There is the more immediate fact that when you have multiple people working together, you get all sorts of added effects, such as a more efficient usage of space and repetition, combined strength, simultaneous coordination, competitive vigor, social enjoyment, and so on. More important though are the divisions of labor that develop, where having a certain amount of people allows for certain techniques, traditions, and knowledge sets to be built up more thoroughly and then preserved through a given branch of laborer. 

There is only so much time in a day, and so branching specializations allow for the deepening and perfection of a given branch of discipline which can be split off into ever-finer designations as population grows and a culture advances. The sum total of all of this activity - which results in something greater than its parts - is an economic culture which has a distinct and effective structure. 

This structure forms the basis of a body with a certain character, which is at once a great power and a dangerous trap. Let's first imagine this dichotomy in a single resource and work up from there. Let's say that your culture persists in a heavily forested landscape, and that you make heavy use of timber to produce a lot of your wealth. Processing a single tree - even a small one - is a hell of a lot of work: you fell the tree, and then you have to de-limb it, and then figure out what you're going to do with all of those limbs. Then you've got to move the actual log or logs around and process those, and then store and refine and process those worked-over materials further. 

If you're watching your resources and you have a limited labor force, you're making use of as much of that tree and as much of that process as is possible. And then your infrastructure is made up of those trees, and your economic culture is made up of the knowledge of those processes as they are passed down generations. Your buildings and furniture and tools and your energy and so on are made up of those trees, and as they break down they need to be repaired or replaced by those trees, and so on. These trees in a sizeable part make up your material lifeblood. 

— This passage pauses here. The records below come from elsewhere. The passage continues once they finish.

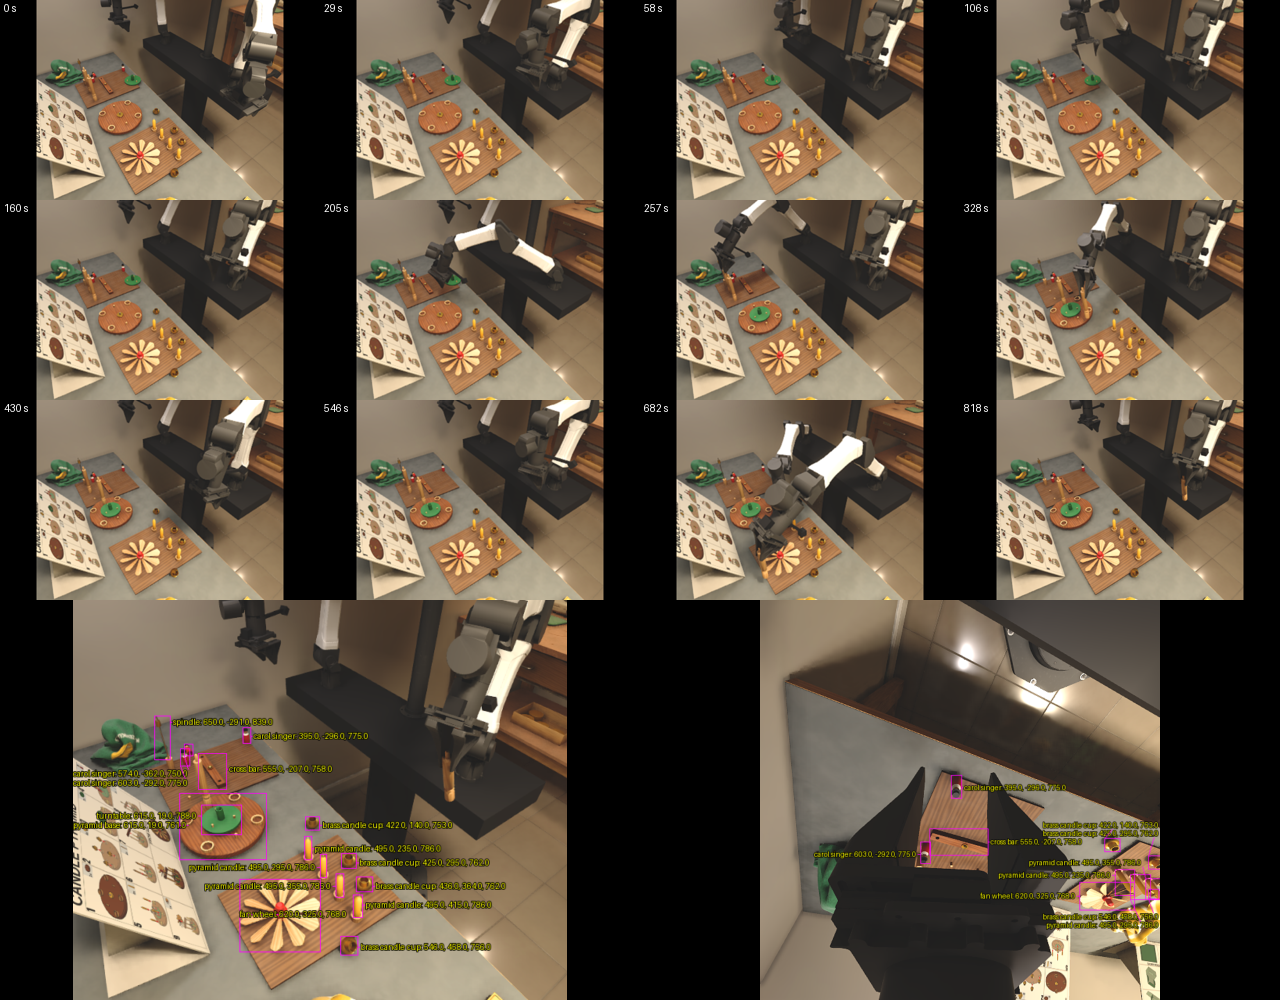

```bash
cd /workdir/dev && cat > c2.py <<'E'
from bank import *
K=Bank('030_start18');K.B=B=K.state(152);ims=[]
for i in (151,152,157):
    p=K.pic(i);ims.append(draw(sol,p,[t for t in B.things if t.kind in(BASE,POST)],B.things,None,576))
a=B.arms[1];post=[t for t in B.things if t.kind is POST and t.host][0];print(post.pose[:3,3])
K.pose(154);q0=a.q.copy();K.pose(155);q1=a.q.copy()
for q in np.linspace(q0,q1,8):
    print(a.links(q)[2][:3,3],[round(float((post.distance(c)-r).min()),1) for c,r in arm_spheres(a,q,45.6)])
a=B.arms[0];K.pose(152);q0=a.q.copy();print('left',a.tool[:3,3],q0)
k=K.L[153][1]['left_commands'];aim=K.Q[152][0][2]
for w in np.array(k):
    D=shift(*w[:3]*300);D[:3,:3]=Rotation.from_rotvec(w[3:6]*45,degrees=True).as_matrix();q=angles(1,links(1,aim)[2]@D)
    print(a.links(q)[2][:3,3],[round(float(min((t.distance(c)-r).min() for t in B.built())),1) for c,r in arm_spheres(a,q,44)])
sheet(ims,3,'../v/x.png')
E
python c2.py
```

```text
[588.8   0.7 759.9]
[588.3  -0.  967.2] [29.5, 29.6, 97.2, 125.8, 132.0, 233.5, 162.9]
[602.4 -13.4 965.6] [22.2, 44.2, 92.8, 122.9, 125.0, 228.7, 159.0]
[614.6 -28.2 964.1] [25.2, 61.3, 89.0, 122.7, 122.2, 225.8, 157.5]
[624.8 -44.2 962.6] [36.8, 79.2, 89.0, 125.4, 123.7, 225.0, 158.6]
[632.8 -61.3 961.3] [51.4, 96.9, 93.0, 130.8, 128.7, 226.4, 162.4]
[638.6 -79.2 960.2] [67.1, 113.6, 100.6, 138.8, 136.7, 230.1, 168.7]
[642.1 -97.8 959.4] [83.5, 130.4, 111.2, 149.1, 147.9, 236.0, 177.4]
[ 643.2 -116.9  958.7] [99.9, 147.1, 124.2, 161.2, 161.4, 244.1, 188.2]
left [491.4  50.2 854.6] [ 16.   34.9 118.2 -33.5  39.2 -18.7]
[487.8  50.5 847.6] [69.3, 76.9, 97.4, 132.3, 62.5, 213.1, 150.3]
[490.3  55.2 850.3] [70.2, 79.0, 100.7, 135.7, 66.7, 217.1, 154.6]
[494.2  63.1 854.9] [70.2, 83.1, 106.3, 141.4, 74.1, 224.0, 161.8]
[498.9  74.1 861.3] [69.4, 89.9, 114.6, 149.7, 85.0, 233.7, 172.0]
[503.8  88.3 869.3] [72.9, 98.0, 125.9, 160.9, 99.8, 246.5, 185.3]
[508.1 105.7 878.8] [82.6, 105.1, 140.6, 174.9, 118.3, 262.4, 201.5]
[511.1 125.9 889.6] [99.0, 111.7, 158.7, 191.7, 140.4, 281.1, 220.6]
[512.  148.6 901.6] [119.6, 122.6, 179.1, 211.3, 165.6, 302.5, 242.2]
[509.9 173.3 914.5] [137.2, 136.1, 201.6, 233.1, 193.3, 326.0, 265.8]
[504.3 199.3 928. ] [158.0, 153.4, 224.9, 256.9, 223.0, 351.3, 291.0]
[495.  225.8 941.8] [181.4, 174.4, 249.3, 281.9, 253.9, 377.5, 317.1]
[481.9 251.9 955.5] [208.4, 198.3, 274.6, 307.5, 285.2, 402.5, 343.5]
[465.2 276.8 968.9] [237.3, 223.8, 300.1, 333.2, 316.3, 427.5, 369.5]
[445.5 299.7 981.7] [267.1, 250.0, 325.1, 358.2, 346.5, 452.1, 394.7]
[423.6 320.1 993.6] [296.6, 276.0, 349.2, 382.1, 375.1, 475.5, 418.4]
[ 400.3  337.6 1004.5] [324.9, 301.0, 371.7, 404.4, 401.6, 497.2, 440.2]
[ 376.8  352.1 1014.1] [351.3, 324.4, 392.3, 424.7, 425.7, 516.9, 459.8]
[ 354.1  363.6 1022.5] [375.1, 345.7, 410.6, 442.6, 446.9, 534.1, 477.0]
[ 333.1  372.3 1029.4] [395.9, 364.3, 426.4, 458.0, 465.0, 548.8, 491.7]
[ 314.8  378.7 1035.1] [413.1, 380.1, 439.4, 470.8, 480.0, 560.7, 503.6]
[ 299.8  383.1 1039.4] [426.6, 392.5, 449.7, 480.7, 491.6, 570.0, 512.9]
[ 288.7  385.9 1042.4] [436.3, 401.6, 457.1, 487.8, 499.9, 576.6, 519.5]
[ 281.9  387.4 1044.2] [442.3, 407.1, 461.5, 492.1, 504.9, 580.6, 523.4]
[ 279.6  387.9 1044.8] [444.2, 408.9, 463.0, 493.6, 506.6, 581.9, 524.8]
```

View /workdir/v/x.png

In our society that lifeblood is oil, and to a lesser extent materials like steel and concrete, which involve fossil fuels in their production anyway. Oil is an incredible substance: all those millions of years of sunlight and decomposed living things, and we can do just about everything with it. Energy, transportation, feedstocks, plastics, and that's just scratching the surface. At this stage we need it to function; we use it every day. And at the same time it is a substance and power that is regarded with the utmost fear and hatred. 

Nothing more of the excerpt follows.